The purpose of FpBinary is to work out whether the faster object can be used for a representation or operation result and select between the two base types accordingly. It also must make sure the operands of binary/ternary operations are cast to the base type before forwarding them on.

This architecture does make the code and maintenance more complicated and it is questionable whether it is worth having the small object at all. Basic profiling does suggest that FpBinary is faster than _FpBinaryLarge on its own (for numbers < 64 bits), but the difference isn’t that big (and is mostly in the creation of objects rather than the math ops).

FpBinaryComplex

This object holds two FpBinary objects, one for the real part and one for the imaginary part of a fixed point complex number.

Only signed numbers are supported.

FpBinarySwitchable

The point of this object is to allow a designer to write their simulation code assuming fixed point operation (i.e. with fixed point operations like the resize()) method, but to be able to force floating point math with the flick of a switch. Not only is the normal workflow to try out a design using floating point math first, it is also incredibly handy to be able to switch back and forth through the entire project lifecycle.
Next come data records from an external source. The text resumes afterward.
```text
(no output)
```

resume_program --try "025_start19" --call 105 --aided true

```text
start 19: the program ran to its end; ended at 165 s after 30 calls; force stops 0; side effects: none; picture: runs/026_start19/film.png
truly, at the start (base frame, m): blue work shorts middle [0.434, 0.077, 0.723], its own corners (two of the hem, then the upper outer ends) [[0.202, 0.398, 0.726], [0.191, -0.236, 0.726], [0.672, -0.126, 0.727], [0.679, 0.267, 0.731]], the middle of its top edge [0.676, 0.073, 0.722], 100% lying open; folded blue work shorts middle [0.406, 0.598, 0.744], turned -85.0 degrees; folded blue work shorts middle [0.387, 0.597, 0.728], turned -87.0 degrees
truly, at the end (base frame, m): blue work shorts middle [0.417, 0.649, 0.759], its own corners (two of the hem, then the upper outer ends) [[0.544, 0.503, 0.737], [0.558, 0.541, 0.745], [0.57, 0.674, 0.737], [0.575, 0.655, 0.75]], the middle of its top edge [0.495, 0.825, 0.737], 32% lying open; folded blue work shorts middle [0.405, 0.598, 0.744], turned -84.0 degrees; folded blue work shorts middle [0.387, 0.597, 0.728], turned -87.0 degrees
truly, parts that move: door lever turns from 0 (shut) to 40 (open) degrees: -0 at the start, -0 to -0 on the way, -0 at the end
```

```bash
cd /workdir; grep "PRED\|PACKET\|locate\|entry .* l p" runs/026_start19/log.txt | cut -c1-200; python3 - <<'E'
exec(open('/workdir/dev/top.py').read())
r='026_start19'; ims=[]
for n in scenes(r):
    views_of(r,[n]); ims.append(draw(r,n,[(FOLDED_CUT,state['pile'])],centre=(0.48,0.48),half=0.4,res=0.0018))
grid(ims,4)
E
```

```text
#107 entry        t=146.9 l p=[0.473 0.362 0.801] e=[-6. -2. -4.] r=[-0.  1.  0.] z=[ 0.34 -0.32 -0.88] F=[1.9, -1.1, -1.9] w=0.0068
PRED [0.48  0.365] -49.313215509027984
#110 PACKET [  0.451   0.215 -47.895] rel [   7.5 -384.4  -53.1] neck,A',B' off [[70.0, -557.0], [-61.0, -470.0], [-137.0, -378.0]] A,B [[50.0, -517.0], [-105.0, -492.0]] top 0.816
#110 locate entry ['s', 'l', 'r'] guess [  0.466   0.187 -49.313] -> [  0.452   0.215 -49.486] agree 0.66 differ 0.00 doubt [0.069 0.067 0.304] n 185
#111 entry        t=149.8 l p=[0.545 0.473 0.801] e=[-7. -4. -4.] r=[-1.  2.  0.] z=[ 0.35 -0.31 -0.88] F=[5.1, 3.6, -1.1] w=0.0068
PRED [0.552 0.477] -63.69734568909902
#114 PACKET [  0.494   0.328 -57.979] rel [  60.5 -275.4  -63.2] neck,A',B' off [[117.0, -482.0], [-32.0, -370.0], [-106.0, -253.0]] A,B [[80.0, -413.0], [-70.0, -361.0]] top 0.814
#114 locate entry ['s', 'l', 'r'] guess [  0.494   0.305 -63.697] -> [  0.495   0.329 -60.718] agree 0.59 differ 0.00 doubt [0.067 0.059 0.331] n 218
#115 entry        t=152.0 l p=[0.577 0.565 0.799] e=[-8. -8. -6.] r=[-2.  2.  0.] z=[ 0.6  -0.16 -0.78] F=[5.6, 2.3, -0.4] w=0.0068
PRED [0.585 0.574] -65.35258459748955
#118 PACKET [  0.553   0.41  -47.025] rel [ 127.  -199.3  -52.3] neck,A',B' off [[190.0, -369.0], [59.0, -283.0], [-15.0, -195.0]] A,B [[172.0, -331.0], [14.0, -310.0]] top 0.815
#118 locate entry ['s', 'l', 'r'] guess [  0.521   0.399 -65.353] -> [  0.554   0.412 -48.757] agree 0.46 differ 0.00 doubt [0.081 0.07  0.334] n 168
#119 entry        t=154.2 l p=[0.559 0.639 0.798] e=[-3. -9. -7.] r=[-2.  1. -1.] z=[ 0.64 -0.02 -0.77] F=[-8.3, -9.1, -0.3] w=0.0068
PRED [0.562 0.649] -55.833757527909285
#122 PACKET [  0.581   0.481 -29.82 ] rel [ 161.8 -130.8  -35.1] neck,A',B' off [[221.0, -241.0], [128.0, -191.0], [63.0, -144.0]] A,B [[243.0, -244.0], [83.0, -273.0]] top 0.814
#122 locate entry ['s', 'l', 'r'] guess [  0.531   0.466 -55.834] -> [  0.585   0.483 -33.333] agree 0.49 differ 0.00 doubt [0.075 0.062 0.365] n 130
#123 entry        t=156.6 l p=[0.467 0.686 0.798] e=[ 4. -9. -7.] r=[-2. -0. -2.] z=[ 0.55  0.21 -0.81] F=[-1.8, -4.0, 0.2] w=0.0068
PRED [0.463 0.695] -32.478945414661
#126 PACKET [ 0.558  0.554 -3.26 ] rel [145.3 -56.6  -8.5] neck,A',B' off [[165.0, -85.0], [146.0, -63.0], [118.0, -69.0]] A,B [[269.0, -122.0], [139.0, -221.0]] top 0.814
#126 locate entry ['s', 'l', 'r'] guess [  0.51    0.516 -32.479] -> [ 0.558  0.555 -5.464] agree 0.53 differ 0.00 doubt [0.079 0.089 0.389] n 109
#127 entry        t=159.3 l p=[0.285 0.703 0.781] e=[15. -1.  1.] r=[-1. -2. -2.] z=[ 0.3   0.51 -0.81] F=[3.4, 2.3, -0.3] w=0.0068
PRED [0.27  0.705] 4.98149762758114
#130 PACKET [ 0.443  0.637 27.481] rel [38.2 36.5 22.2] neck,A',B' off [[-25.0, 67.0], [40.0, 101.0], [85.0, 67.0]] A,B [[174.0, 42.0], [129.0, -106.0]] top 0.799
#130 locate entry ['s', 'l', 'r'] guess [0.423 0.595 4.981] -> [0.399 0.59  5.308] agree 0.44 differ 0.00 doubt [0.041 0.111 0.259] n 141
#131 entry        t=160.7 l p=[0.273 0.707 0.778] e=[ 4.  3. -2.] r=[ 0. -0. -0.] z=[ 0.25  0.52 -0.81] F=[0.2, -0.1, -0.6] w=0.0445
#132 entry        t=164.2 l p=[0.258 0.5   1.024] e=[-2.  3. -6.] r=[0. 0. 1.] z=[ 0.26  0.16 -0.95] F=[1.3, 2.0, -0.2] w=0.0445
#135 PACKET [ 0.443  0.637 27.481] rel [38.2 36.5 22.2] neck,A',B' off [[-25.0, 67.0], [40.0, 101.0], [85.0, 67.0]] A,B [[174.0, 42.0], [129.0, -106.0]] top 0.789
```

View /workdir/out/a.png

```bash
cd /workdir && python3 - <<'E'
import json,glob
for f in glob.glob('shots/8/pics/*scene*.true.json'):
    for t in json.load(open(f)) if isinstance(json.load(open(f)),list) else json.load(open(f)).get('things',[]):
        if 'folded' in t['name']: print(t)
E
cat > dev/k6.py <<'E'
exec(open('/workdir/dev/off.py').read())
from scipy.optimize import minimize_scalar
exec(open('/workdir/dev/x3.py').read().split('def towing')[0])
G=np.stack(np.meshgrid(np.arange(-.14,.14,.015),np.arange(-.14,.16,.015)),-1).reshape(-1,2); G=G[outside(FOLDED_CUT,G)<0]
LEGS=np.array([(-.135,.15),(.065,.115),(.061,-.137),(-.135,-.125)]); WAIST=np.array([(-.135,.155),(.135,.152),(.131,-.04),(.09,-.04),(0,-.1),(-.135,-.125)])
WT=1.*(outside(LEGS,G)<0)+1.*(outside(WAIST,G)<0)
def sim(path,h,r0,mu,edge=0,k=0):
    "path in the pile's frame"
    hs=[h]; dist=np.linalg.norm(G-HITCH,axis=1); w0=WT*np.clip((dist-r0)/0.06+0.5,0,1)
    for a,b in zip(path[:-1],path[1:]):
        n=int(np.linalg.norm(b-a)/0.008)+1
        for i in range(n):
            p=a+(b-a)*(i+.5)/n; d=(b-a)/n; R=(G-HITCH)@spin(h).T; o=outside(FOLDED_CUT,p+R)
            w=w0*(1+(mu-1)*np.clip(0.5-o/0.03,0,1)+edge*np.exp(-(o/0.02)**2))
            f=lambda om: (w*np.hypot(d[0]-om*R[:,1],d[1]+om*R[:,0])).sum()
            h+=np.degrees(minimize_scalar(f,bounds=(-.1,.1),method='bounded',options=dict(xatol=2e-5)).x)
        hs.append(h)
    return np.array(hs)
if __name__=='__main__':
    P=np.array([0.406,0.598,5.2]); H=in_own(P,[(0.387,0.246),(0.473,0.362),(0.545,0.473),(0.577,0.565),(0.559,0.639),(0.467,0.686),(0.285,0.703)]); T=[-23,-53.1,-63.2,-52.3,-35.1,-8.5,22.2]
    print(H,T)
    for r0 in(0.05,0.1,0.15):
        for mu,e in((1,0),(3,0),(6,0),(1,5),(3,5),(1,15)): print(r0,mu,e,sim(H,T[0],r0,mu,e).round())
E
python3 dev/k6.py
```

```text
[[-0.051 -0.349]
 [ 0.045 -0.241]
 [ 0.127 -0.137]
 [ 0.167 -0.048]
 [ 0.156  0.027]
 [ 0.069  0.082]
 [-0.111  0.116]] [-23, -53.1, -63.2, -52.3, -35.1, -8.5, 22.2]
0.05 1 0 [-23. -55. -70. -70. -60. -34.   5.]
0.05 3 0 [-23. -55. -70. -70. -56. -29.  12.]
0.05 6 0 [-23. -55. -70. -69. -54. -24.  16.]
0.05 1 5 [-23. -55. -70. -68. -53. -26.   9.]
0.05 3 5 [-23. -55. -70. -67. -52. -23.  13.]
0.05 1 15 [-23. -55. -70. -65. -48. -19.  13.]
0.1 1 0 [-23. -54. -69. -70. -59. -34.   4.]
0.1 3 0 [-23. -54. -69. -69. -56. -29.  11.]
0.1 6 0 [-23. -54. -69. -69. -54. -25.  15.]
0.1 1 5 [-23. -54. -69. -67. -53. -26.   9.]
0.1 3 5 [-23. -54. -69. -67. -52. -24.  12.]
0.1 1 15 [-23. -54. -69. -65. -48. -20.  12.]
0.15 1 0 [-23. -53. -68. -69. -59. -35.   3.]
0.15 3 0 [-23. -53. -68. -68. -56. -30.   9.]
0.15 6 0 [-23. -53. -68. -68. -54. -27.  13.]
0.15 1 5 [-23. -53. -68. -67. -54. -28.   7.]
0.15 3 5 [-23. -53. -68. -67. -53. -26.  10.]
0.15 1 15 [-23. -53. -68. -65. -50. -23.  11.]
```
FpBinarySwitchable is composed of a FpBinary instance and a native c double variable. Which variable is actually used when an operation is invoked on the instance is dictated by the fp_mode, which is defined at constructor time. The FpBinarySwitchable code is essentially tasked with casting the other operand to the right type (fixed or float) and then forwarding on the underlying operation to the right object.

FpBinarySwitchable also implements a value property that can be used to set the composition instances. This makes it easy for the designer to write simulation code with apparently mutable data points. The advantage of this is that minimum and maximum values can be tracked during the lifetime of the object - Matlab implements a similar feature for its fixed point variables and it allows the user to get an idea for the required format of each data point. FpBinarySwitchable implements this functionality with simple logic in the property setter method. Note that this is only done when in floating point mode.

FpBinarySwitchable is designed to “look” like an FpBinary object, at least when it makes sense to flick the operation to float mode. So I have implemented resize() operations (no change in float mode) and shifting operations (mult/div by powers of 2) as well as the math operations. But index/slice and bitwise operations have not been implemented.

Coding Notes

  • Direct calls to object methods (like the tp_as_number methods) was favoured over the c api PyNumber abstract methods where possible. This was done for speed.
  • Similarly, a private interface was created for _FpBinarySmall and _FpBinaryLarge to implement so FpBinary could access them without going through the abstract call functions (that use string methods for lookup). This provided some type of polymorphism via the fpbinary_base_t type placed at the top of the base’s object definitions.

Enhancements

  • [ ] Possibly jettison the base class architecure and use _FpBinaryLarge as the main object.
  • [ ] Add global contexts that allows the user to define “hardware” specifications so inputs and outputs to math operations can be resized automatically (i.e. without the need for explicit resizing code).
  • [ ] Add more advanced operations like log, exp, sin/cos/tan. I have stopped short of doing these thus far because a user may rather simulate the actual hardware implementation (e.g. a lookup table would likely be used for sin). Having said that, a convienient fpbinary method should give the same result.
  • [ ] Allow FpBinary and FpBinarySwitchable to be subclassable. Would require some basic changes to (mostly) FpBinarySwitchable to use the abstract methods from the Python Numeric/Sequence interfaces rather than direct accessing via the type memory. Might reduce speed slightly.